Sea breezes and easterly winds then bring the haar into the east coast of Scotland and North-East England where it can continue for several miles inland. This can be common in the UK summer when heating of the land creates a sea breeze, bringing haar in from the sea and as a result can significantly reduce temperatures compared to those just a few miles inland.
The term haar is used along certain lands bordering the North Sea, primarily eastern Scotland and the north-east of England.
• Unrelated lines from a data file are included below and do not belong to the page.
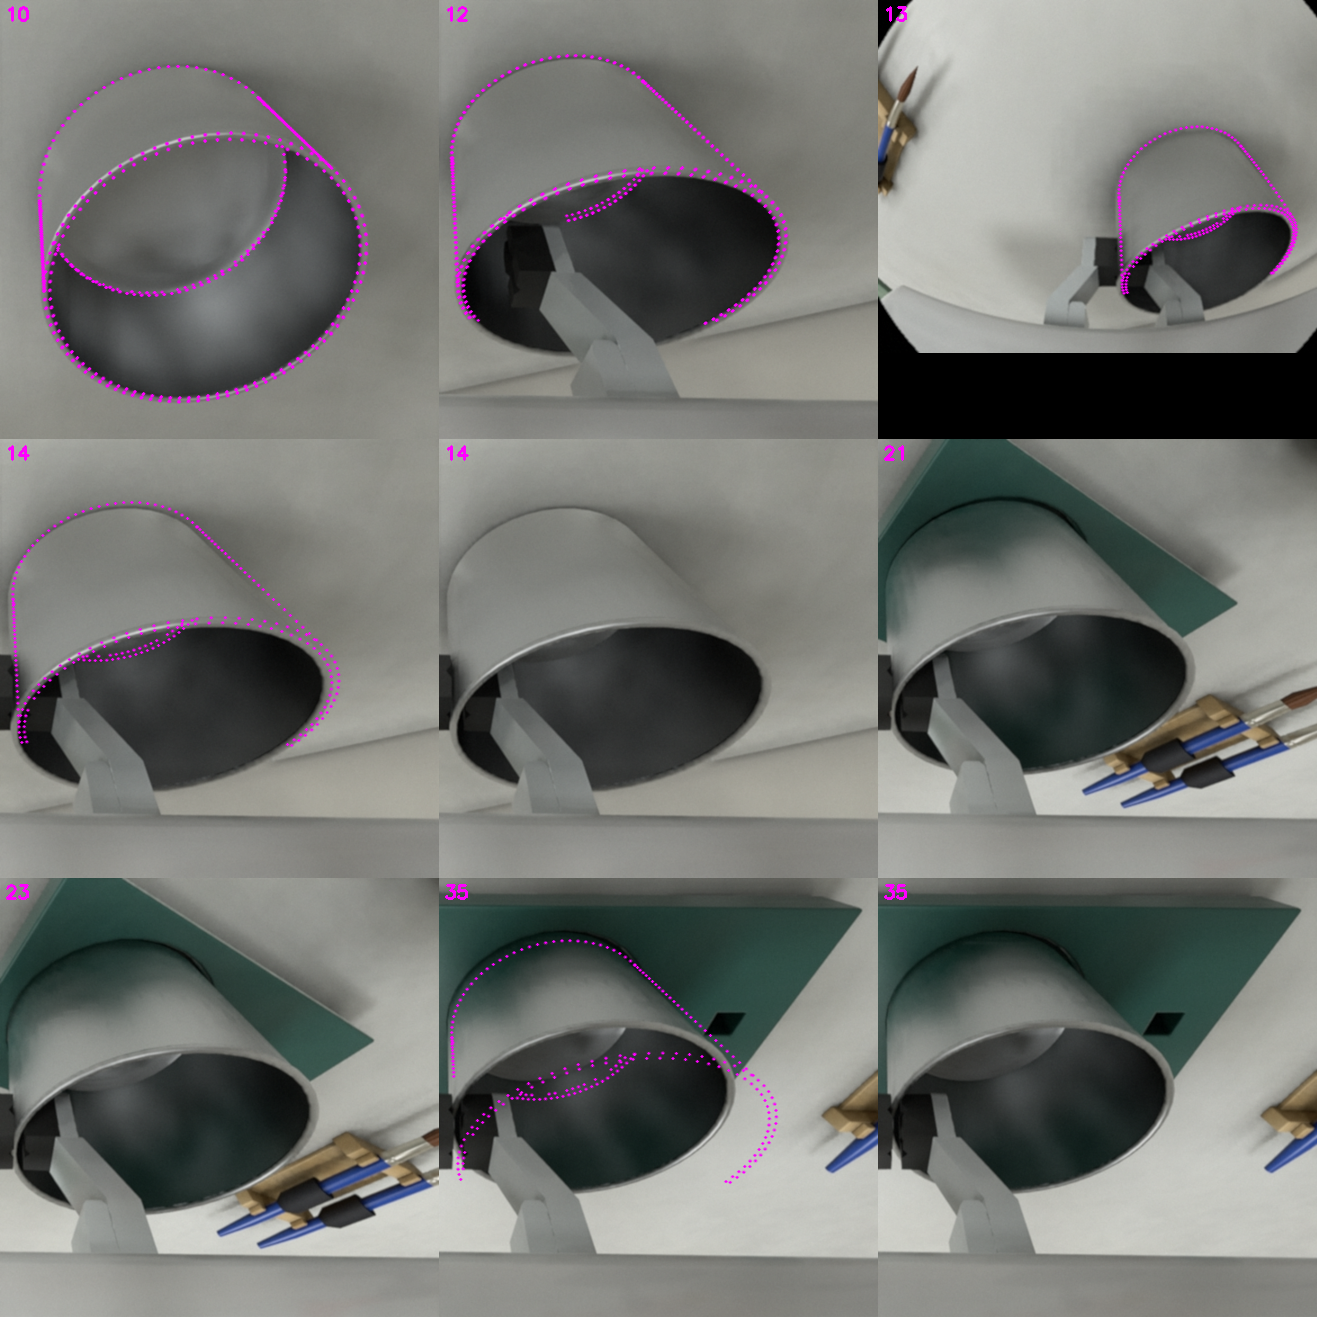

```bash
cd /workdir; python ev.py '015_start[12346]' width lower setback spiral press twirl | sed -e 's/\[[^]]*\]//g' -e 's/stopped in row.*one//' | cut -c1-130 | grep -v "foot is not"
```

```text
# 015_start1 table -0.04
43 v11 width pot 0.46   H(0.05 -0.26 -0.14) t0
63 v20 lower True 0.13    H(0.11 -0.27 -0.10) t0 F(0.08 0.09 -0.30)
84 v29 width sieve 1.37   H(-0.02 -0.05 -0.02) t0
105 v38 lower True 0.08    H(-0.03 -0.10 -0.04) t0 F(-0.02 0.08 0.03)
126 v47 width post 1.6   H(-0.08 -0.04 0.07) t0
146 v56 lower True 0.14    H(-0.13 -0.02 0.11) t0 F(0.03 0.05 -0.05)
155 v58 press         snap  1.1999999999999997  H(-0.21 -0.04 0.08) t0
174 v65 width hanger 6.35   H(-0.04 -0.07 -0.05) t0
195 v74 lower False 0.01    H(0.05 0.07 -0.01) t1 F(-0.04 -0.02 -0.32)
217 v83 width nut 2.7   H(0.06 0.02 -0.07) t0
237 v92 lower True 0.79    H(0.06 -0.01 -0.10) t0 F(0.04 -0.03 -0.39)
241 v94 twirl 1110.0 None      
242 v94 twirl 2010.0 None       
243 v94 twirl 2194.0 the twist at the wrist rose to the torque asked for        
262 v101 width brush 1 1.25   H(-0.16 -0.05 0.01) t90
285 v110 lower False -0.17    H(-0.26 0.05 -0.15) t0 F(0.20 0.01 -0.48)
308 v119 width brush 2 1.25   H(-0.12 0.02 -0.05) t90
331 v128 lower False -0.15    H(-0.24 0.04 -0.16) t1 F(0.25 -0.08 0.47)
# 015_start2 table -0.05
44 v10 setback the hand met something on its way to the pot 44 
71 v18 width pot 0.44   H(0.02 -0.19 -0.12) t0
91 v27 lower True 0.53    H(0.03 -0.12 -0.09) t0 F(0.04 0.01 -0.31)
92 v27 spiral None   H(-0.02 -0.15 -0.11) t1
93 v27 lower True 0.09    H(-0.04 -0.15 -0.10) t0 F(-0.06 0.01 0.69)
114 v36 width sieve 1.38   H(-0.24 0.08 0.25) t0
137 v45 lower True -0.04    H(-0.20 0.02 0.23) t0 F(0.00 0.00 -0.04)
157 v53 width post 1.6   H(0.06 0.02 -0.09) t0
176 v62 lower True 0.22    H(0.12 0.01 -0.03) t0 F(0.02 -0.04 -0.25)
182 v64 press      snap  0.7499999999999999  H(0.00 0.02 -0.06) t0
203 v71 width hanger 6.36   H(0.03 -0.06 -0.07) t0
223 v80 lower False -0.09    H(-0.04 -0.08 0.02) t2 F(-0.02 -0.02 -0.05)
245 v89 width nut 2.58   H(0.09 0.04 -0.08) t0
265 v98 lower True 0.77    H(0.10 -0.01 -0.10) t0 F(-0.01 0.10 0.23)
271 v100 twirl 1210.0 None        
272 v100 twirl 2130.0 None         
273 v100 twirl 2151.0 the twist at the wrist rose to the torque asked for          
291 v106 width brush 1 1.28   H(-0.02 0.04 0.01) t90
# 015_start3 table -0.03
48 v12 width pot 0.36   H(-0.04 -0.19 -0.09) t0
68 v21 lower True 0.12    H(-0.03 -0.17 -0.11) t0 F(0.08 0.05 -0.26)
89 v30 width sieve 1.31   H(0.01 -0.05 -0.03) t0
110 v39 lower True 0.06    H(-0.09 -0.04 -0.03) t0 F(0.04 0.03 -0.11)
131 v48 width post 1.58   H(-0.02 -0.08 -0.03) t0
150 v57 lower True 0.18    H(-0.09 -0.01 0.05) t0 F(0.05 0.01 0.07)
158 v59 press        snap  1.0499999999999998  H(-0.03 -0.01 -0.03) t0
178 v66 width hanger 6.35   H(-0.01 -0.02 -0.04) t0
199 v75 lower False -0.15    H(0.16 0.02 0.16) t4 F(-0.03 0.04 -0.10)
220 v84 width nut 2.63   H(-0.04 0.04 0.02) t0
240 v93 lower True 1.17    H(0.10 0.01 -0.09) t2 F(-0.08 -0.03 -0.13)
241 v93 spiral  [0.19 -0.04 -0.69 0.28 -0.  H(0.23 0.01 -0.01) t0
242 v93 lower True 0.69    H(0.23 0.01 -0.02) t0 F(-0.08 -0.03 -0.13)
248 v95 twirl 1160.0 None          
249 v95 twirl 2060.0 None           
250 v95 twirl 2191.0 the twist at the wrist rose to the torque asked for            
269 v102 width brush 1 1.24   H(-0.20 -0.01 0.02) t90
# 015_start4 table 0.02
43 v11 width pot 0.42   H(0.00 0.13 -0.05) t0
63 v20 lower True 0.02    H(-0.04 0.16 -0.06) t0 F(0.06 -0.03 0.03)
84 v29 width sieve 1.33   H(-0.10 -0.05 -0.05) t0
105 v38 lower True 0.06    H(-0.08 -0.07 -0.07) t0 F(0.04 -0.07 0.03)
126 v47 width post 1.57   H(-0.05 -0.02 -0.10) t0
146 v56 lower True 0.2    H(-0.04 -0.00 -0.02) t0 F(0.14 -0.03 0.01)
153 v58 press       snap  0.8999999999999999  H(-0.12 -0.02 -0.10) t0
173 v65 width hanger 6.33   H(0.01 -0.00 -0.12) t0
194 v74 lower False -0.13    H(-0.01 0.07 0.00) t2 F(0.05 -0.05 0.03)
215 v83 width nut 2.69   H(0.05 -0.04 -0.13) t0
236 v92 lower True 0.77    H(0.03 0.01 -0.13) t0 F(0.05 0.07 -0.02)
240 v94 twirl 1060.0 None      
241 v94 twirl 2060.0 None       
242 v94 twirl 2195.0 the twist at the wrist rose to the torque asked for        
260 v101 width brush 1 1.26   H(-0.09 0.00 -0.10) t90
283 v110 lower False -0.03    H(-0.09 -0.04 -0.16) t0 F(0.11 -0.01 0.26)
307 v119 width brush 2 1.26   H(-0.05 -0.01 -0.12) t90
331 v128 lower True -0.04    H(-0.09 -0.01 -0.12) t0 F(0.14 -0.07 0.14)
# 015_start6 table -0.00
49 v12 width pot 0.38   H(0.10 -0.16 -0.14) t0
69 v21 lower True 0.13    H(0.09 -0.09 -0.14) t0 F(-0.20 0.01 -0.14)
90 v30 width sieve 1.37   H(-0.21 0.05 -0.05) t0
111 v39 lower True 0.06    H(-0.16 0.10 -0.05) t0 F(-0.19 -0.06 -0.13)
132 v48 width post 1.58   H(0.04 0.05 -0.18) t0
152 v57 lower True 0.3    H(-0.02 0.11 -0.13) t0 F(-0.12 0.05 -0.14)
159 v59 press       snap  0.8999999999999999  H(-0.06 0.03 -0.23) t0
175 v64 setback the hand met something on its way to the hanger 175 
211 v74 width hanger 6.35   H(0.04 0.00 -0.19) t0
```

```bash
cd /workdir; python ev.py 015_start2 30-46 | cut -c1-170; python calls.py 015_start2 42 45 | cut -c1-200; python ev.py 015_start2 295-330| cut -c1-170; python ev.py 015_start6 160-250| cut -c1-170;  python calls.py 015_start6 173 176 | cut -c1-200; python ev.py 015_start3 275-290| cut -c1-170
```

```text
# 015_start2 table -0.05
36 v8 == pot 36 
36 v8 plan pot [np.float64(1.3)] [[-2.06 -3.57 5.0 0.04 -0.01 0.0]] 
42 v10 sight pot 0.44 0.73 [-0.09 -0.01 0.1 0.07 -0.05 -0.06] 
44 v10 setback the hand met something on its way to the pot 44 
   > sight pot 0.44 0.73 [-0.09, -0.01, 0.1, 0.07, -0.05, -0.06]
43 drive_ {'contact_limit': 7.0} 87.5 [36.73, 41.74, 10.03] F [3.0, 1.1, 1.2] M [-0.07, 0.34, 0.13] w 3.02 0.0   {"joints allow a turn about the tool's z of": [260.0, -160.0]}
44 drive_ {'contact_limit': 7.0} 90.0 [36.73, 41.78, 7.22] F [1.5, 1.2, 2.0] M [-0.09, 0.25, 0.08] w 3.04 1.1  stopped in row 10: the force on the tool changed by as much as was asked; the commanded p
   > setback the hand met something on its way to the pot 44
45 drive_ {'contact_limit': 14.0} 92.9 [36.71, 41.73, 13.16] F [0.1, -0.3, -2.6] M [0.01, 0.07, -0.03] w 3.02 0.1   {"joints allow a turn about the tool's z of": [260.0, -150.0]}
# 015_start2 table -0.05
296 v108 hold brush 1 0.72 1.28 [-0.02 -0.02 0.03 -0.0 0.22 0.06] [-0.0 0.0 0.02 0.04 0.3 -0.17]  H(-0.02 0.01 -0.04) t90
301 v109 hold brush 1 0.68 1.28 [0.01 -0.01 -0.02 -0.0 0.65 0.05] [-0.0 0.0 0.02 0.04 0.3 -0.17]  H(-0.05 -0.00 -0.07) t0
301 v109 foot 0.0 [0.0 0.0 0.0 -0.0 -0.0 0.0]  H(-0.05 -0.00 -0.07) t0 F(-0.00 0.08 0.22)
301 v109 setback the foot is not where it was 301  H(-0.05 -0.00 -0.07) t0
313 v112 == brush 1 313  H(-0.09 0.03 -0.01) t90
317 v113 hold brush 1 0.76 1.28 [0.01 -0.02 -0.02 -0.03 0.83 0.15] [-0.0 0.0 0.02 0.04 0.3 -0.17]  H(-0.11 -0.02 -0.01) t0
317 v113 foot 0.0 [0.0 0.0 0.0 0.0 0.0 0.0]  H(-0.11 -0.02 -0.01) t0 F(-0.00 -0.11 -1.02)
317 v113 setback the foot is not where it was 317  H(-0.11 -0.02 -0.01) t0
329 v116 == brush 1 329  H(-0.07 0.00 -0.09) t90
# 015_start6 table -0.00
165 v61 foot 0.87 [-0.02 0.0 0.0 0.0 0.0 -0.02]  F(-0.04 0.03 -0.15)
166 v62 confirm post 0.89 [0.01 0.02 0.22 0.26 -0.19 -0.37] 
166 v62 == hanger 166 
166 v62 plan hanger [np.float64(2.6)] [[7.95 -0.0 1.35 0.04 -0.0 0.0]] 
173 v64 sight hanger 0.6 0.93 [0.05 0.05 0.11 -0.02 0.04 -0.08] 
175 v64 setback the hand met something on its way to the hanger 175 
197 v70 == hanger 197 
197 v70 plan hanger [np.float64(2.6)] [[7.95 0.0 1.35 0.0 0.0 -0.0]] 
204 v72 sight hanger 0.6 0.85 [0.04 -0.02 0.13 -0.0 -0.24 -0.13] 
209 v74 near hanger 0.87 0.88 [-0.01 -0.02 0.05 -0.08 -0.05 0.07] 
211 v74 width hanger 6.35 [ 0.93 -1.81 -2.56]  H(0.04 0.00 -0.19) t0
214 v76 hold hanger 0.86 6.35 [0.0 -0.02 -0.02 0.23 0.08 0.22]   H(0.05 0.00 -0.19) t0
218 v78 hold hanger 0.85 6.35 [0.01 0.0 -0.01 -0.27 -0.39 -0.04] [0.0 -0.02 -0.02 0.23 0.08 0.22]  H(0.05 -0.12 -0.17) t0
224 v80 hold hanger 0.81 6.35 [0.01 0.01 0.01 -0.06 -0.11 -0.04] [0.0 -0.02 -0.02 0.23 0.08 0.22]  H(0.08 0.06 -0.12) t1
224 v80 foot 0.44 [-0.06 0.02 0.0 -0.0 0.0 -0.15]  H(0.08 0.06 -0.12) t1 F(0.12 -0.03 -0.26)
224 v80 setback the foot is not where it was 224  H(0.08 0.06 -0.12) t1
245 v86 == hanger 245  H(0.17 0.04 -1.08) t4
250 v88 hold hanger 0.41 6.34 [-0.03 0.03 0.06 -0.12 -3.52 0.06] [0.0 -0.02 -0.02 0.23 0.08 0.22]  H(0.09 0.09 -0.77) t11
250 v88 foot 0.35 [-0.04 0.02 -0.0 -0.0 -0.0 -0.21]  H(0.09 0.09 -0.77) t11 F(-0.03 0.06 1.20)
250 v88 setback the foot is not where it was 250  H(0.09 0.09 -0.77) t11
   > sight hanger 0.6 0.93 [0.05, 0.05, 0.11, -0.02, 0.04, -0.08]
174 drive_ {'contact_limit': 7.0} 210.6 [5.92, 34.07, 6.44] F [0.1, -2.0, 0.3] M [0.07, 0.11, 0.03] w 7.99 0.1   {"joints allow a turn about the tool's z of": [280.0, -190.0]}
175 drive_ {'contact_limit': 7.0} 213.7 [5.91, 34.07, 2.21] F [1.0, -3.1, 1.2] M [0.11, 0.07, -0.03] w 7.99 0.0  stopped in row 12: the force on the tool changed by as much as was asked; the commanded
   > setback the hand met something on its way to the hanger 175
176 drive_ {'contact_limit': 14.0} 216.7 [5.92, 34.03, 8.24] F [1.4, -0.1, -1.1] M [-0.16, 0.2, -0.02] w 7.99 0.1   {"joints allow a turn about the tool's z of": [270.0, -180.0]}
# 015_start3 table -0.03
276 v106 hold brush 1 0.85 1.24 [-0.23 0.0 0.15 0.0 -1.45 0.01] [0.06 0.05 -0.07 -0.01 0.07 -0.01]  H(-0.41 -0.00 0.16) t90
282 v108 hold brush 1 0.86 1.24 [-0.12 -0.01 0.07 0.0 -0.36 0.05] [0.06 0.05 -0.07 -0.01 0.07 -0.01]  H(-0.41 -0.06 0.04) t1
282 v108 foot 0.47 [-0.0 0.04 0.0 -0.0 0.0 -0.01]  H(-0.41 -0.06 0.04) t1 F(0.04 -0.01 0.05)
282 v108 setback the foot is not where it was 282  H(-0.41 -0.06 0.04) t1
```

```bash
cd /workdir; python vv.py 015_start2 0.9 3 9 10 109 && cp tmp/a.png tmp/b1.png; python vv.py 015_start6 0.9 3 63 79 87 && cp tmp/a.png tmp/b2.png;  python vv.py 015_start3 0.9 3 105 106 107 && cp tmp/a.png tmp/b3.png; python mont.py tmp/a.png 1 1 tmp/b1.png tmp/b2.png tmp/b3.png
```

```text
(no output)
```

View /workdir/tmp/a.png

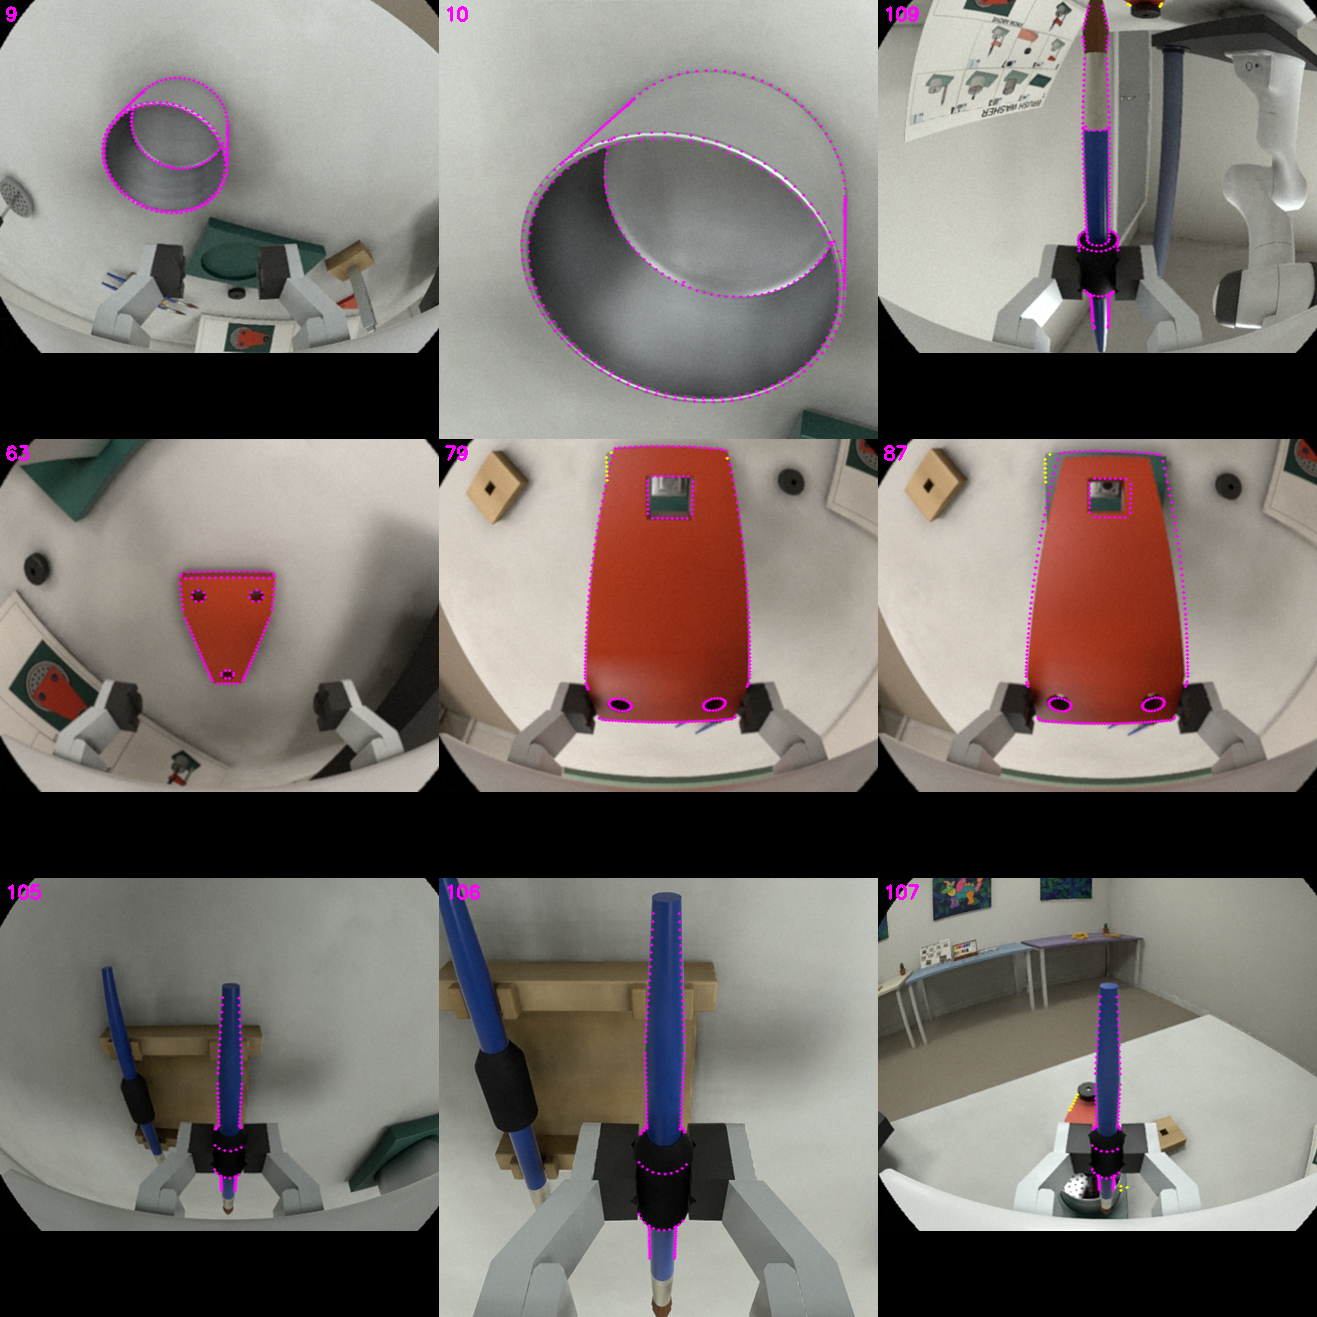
Variants of the term in Scots and northern English include har, hare, harl, harr and hoar. The origin may be Low German/Middle Dutch hare or Saxon. In Yorkshire and Northumberland it is commonly referred to as a sea fret.
- Pirie, Gail. "Sea Fog". BBC.co.uk. BBC. Retrieved 9 April 2015.
- ""haar"". oxforddictionaries.com. Oxford Dictionaries. Retrieved 9 April 2015.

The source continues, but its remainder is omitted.